Die Reaktion kam reflexartig. Kaum waren am 12.Februar, dem venezolanischen Tag der Jugend, protestierende Studenten verprügelt, beschossen und gar ermordet worden, da publizierte das Außenministerium Argentiniens ein Statement: „Vornehmlichste Pflicht aller Demokratien der Region“, hieß es darin, sei es, eine „aktive Solidarität und gemeinsame Verteidigungsstrategie gegenüber dem Handeln von autoritären Gruppen zu entwerfen“.

Aber der argentinische Außenamtschef Héctor Timerman solidarisierte sich damit nicht mit den jungen Leuten: Er verteidigte die Regierung von Venezuelas Präsident Nicolás Maduro.

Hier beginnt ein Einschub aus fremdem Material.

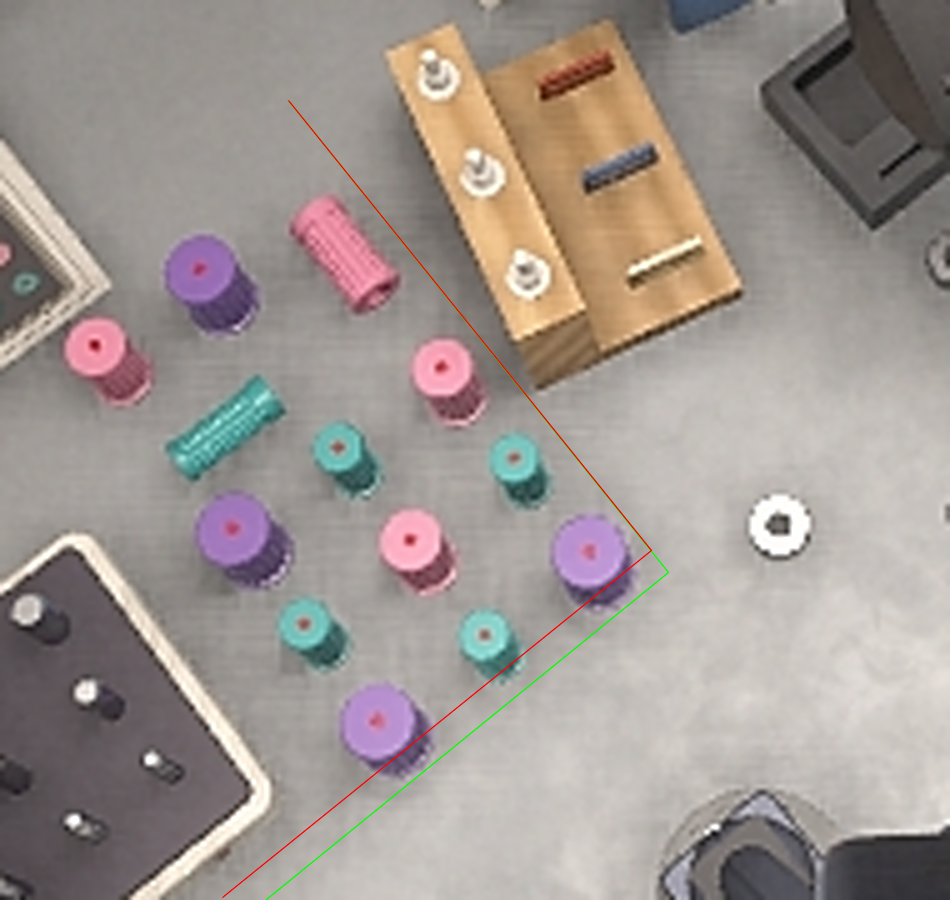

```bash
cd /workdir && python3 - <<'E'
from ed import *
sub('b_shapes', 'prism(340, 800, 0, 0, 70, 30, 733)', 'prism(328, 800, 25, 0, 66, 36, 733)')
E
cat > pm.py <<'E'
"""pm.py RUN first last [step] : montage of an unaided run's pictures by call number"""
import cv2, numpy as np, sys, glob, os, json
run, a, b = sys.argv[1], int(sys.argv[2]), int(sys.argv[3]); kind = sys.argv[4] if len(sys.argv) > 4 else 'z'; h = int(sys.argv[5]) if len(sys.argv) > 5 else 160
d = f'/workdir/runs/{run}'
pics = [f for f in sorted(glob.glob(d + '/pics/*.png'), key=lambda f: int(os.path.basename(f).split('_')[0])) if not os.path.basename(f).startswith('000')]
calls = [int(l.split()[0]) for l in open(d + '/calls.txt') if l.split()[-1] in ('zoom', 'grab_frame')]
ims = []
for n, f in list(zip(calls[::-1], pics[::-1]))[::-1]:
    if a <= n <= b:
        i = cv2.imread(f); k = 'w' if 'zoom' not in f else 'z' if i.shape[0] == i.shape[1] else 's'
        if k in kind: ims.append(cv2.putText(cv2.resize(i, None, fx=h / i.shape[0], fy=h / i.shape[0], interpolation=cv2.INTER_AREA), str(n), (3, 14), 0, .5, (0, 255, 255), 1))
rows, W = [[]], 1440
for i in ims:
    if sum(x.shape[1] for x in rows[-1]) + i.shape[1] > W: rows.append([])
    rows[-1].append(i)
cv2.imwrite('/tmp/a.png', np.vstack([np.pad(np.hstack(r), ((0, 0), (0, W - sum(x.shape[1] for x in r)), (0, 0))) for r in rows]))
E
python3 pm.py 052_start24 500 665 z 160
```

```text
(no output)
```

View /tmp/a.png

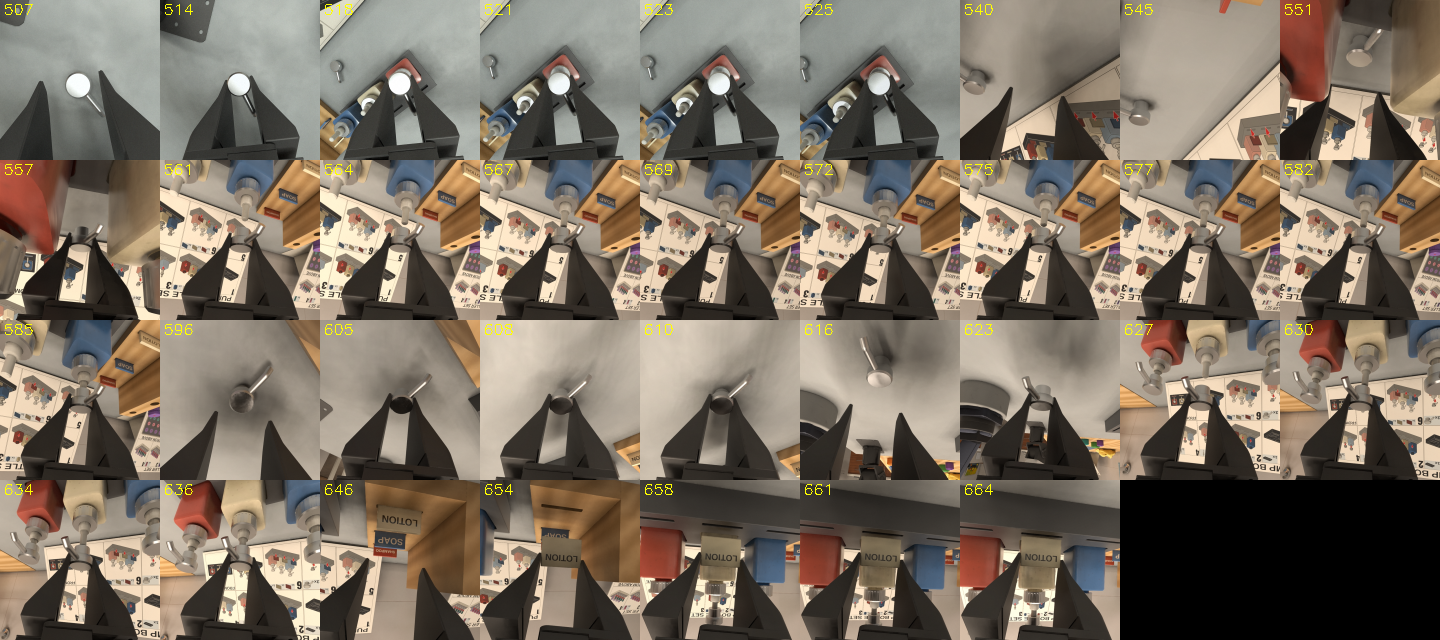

Und einige Tage später, als aufgrund hunderter Videos und Fotos längst klar war, dass jene Terrorkommandos, die von unregistrierten Motorrädern aus auf die Demonstranten feuern, aus dem Umkreis der chavistischen „Kollektive“ und des Inlandsgeheimdienstes stammen, bekräftigte Timerman „die totale und absolute Unterstützung der venezolanischen Institutionen“. Und: „Wir werten jeden Versuch der Destabilisierung einer demokratischen Regierung in der Region als Angriff auf uns selbst.“

Verschwörungstheorien

Daraus lassen sich zwei Dinge schlussfolgern: Erstens: Argentinien begreift Venezuelas politisches System, in dem die Regierungspartei die Justiz und die Wahlbehörde völlig kontrolliert, die elektronischen Medien mundtot gemacht, den Printmedien das Zeitungspapier entzogen und das Parlament durch ein Notstandsgesetz ausgehebelt hat, als funktionierende Demokratie. Zweitens: Alle Proteste dagegen sind nach Lesart der argentinischen Regierung Umsturzversuche und gesteuert von antidemokratischen Verschwörern im In- und vor allem im nördlich gelegenen Ausland. Ähnlich argumentierten in öffentlichen Erklärungen die Präsidenten Ecuadors und Boliviens, Rafael Correa und Evo Morales, der sofort den Klassiker vom „Imperium“ beisteuerte.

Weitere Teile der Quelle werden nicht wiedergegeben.